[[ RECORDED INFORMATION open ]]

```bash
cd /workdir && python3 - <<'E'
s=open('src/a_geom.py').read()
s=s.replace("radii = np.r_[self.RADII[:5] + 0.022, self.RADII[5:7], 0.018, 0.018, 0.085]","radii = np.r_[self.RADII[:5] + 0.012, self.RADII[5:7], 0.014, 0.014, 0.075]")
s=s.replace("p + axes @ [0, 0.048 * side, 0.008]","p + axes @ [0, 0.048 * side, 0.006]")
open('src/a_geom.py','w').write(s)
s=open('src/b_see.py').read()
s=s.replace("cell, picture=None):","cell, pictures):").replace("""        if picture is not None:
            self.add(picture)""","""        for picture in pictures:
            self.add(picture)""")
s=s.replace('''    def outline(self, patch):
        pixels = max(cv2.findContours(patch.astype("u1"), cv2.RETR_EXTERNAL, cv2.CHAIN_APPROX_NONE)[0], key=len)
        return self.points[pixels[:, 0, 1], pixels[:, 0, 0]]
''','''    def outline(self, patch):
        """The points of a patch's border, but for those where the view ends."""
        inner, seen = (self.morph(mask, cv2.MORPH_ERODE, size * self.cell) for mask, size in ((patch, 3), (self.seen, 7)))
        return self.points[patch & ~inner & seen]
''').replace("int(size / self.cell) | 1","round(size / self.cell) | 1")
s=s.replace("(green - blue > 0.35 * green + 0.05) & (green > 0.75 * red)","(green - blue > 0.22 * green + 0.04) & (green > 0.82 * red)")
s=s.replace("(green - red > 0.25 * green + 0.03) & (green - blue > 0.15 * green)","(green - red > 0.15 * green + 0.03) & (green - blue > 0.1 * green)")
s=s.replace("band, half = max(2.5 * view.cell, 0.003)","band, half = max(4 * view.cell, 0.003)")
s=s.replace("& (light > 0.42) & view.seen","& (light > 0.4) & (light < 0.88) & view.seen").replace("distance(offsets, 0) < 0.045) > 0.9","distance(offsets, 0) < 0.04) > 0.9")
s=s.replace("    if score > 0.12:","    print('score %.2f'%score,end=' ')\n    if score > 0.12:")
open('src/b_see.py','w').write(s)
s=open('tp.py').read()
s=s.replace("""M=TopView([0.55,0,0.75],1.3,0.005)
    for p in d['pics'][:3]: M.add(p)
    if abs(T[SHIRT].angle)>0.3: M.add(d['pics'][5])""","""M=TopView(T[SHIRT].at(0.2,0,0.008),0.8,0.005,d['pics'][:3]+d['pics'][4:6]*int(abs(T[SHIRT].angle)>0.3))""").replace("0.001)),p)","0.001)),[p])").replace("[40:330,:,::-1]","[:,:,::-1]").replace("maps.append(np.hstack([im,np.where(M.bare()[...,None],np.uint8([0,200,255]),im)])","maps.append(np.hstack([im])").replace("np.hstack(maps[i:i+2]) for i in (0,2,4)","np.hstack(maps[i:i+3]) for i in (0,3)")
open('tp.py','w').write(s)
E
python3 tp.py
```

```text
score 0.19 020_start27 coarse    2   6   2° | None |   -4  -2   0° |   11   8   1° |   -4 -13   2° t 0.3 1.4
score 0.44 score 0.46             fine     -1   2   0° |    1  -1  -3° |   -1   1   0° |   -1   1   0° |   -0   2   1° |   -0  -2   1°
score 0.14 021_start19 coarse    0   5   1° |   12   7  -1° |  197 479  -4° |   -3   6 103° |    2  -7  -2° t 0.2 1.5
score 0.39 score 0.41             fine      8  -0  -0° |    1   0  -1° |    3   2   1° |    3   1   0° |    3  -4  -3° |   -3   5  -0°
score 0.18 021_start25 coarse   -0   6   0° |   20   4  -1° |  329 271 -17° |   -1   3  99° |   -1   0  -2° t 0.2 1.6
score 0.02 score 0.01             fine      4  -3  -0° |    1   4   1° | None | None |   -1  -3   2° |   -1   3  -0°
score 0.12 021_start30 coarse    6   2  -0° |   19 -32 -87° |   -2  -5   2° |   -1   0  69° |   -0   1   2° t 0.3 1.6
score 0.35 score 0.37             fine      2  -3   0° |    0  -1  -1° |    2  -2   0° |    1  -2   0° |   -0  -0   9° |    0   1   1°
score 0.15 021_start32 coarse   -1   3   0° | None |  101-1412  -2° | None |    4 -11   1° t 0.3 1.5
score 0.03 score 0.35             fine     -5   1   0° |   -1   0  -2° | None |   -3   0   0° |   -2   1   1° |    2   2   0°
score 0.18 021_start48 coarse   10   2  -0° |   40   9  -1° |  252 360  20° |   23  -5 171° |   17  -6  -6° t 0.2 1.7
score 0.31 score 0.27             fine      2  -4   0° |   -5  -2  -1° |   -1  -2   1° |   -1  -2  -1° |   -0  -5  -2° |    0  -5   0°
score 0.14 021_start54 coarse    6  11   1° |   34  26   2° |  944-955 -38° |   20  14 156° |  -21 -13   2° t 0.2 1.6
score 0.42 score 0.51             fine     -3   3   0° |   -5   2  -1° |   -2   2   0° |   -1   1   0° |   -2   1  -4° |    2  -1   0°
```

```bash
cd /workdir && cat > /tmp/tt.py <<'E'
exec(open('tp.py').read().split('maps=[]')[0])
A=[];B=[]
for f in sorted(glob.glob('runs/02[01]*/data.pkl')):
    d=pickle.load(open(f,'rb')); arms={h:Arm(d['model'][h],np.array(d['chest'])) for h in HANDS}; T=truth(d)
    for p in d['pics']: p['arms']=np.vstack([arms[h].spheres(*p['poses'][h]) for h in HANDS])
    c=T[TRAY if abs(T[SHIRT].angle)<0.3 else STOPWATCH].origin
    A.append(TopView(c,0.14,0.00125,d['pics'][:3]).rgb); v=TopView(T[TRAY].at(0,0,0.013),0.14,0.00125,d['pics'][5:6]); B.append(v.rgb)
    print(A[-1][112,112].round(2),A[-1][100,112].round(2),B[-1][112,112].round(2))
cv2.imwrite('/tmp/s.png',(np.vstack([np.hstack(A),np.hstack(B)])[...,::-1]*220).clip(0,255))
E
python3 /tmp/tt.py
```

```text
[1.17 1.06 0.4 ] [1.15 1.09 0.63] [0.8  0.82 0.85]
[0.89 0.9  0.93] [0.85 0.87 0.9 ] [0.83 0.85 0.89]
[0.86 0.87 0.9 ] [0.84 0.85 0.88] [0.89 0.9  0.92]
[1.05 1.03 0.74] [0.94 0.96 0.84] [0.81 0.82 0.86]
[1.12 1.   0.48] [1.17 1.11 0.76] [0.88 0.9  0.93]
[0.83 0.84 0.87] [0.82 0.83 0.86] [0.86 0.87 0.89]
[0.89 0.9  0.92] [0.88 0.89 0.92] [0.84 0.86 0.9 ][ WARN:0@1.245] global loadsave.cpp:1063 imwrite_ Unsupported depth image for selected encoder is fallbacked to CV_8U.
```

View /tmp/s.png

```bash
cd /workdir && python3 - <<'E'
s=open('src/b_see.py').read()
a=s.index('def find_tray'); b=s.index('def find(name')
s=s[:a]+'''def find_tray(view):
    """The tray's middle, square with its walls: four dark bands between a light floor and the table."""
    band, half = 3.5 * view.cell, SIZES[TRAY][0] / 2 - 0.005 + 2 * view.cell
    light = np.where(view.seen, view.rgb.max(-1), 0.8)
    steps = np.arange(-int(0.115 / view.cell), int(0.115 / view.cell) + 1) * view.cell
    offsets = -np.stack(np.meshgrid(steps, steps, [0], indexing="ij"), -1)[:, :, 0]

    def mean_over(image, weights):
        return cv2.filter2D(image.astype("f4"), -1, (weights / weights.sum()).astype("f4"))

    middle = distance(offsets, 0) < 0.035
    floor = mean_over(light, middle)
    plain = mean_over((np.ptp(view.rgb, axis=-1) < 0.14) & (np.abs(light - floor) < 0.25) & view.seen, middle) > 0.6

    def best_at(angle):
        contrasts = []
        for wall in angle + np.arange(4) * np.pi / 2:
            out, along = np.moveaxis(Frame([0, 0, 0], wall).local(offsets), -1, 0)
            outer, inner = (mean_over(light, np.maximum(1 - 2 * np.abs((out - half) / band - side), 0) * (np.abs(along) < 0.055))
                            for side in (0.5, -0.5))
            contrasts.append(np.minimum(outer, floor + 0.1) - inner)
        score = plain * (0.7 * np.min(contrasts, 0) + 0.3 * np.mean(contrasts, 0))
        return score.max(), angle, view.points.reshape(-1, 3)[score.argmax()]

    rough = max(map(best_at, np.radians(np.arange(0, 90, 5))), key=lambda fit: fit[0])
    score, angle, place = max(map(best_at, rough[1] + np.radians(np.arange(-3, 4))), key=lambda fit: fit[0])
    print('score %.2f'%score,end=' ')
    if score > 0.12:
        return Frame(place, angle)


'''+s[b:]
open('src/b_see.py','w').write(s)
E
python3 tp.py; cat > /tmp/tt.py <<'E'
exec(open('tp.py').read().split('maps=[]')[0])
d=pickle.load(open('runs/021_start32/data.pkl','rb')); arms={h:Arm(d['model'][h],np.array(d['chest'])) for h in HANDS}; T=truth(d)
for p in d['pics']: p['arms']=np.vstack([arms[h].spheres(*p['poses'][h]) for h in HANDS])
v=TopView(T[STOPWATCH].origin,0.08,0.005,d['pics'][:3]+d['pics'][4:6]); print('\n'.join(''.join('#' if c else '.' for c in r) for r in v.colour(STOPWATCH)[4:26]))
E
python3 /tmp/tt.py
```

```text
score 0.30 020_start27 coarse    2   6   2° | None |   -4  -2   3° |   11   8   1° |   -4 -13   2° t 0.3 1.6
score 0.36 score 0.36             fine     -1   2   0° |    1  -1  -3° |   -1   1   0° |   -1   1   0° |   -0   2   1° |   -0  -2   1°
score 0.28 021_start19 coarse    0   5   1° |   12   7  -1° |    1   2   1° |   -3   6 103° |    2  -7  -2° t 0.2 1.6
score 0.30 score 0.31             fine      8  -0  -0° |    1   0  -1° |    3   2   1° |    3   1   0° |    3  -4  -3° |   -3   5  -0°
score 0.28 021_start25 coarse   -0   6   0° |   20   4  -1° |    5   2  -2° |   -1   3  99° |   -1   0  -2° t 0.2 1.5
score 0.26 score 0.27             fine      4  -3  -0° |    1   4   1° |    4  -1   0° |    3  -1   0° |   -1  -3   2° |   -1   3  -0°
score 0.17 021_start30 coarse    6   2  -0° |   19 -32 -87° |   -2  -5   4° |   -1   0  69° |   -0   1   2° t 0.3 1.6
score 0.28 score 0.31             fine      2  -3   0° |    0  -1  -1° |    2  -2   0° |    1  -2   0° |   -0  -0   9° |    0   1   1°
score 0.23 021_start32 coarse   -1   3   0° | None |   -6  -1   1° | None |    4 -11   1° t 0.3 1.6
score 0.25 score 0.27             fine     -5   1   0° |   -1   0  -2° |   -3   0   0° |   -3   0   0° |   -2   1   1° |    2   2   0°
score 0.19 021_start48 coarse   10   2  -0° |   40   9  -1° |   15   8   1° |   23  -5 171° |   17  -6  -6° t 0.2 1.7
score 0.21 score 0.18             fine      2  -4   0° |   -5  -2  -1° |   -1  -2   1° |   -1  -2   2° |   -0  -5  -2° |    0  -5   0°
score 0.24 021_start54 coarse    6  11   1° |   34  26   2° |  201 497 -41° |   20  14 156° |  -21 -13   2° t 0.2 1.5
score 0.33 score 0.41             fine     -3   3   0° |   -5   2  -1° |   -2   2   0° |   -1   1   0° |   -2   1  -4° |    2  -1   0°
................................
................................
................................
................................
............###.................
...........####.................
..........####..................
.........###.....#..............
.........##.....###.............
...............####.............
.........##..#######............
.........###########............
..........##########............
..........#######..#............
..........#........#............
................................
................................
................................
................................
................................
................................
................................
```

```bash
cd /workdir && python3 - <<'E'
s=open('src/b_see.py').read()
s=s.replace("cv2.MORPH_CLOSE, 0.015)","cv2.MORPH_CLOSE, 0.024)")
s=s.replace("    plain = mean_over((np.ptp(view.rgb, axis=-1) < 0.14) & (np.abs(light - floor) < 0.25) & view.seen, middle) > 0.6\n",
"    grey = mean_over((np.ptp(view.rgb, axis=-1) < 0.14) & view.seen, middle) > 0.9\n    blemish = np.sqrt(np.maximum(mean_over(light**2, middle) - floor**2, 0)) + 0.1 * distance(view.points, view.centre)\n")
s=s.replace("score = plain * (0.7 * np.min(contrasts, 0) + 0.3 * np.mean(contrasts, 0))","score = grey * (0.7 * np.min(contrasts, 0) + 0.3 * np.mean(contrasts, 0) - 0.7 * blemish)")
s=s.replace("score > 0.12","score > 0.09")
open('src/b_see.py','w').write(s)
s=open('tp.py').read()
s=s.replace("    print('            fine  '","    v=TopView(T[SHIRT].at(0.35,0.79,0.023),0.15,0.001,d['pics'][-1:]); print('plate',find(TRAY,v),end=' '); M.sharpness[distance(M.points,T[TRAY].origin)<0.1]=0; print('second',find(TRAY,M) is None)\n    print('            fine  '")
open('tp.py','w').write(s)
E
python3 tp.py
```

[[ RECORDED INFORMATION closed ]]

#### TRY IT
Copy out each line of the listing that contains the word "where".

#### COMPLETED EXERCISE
        """The points of a patch's border, but for those where the view ends."""
    if abs(T[SHIRT].angle)>0.3: M.add(d['pics'][5])""","""M=TopView(T[SHIRT].at(0.2,0,0.008),0.8,0.005,d['pics'][:3]+d['pics'][4:6]*int(abs(T[SHIRT].angle)>0.3))""").replace("0.001)),p)","0.001)),[p])").replace("[40:330,:,::-1]","[:,:,::-1]").replace("maps.append(np.hstack([im,np.where(M.bare()[...,None],np.uint8([0,200,255]),im)])","maps.append(np.hstack([im])").replace("np.hstack(maps[i:i+2]) for i in (0,2,4)","np.hstack(maps[i:i+3]) for i in (0,3)")
    light = np.where(view.seen, view.rgb.max(-1), 0.8)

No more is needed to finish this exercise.